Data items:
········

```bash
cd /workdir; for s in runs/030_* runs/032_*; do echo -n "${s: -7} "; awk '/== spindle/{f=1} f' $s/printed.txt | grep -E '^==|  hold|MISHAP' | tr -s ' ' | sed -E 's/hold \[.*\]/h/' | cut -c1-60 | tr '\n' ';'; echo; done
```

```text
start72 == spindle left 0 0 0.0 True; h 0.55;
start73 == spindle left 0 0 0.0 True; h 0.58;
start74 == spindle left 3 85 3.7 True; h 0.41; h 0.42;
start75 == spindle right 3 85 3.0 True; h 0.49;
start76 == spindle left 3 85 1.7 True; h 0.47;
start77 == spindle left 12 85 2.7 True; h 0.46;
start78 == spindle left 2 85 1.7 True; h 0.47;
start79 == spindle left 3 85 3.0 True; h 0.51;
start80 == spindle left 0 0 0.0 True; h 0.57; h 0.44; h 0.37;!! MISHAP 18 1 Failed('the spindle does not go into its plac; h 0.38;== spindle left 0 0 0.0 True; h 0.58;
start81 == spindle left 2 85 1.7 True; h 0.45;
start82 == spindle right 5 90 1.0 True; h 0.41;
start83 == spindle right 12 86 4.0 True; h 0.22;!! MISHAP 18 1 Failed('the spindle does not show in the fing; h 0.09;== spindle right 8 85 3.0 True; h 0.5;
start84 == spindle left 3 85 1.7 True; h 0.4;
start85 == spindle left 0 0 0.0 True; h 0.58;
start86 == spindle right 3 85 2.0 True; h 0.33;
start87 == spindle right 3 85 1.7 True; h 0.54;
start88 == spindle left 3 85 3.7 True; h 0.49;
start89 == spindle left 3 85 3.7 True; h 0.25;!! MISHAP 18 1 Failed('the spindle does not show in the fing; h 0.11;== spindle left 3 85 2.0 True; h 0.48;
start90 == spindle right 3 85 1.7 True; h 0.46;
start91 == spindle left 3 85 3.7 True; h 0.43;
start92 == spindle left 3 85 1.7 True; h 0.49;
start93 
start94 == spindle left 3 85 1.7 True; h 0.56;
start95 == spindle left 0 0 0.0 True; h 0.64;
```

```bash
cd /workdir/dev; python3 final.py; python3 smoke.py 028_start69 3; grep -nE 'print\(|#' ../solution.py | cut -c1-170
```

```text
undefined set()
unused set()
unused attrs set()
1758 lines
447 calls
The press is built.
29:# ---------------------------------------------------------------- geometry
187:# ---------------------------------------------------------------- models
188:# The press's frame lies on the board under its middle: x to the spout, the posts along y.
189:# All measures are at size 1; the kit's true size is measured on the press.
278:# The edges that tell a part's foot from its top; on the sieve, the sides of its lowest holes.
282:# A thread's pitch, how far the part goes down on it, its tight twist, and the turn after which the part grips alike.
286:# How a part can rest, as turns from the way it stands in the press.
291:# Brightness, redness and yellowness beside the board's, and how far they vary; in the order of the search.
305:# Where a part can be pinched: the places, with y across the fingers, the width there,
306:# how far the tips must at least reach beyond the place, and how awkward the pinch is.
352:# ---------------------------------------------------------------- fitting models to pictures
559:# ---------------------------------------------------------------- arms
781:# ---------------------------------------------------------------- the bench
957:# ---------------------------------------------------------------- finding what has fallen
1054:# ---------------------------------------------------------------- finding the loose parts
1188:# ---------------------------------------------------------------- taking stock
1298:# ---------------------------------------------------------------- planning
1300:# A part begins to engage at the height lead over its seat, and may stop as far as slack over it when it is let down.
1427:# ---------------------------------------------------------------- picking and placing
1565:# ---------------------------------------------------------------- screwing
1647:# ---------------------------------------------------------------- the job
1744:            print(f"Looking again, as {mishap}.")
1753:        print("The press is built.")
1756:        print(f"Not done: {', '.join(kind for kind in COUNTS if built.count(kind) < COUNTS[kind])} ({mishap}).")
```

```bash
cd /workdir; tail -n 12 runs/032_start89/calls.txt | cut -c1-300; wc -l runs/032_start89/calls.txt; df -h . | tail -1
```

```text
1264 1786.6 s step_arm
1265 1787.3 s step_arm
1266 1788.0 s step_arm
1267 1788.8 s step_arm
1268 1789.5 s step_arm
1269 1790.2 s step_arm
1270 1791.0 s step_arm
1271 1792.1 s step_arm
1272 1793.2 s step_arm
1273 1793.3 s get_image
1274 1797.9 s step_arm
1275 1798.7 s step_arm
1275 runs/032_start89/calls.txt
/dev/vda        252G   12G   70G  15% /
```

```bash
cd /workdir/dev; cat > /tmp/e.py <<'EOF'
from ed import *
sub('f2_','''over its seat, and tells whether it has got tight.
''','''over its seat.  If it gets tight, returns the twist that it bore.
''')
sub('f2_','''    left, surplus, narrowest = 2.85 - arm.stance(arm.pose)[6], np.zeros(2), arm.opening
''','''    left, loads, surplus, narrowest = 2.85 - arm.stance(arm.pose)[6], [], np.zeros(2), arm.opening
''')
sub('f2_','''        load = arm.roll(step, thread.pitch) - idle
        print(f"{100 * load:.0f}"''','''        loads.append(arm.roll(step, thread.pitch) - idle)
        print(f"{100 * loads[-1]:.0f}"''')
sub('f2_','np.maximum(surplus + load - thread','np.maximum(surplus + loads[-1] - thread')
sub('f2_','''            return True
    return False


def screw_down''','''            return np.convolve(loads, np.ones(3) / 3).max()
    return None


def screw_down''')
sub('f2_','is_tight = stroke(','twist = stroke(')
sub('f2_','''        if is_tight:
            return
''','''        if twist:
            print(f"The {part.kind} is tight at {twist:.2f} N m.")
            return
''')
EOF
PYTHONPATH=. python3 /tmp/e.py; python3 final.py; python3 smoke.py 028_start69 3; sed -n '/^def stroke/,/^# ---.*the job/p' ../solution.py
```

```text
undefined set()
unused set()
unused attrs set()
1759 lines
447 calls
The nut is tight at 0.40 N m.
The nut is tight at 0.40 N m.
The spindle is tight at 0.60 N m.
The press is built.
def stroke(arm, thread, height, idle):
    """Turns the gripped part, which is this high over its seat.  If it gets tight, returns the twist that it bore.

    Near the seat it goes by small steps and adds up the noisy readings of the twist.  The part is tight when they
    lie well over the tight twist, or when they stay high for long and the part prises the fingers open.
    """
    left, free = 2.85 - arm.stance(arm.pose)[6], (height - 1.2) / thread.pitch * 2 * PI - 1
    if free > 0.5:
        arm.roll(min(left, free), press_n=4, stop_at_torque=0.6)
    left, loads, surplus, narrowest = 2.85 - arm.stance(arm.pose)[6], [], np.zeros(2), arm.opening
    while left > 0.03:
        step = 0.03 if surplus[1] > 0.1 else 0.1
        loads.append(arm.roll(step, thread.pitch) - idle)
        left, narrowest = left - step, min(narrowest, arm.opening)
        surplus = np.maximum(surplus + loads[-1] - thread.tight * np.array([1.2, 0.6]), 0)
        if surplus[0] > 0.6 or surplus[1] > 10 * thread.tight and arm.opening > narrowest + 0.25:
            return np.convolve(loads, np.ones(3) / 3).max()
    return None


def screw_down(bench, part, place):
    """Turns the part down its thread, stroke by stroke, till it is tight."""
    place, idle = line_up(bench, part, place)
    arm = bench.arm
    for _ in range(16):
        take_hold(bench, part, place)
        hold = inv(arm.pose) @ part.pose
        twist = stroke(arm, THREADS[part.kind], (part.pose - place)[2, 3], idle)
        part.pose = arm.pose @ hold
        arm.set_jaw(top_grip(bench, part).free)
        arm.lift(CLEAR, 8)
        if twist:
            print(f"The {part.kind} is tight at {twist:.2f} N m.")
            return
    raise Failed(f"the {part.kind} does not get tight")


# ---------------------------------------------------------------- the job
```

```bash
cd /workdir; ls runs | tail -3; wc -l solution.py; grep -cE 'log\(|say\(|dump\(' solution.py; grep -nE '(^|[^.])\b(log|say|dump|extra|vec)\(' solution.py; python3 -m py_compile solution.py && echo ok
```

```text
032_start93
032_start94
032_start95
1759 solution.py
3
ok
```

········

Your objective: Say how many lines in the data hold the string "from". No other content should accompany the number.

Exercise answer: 3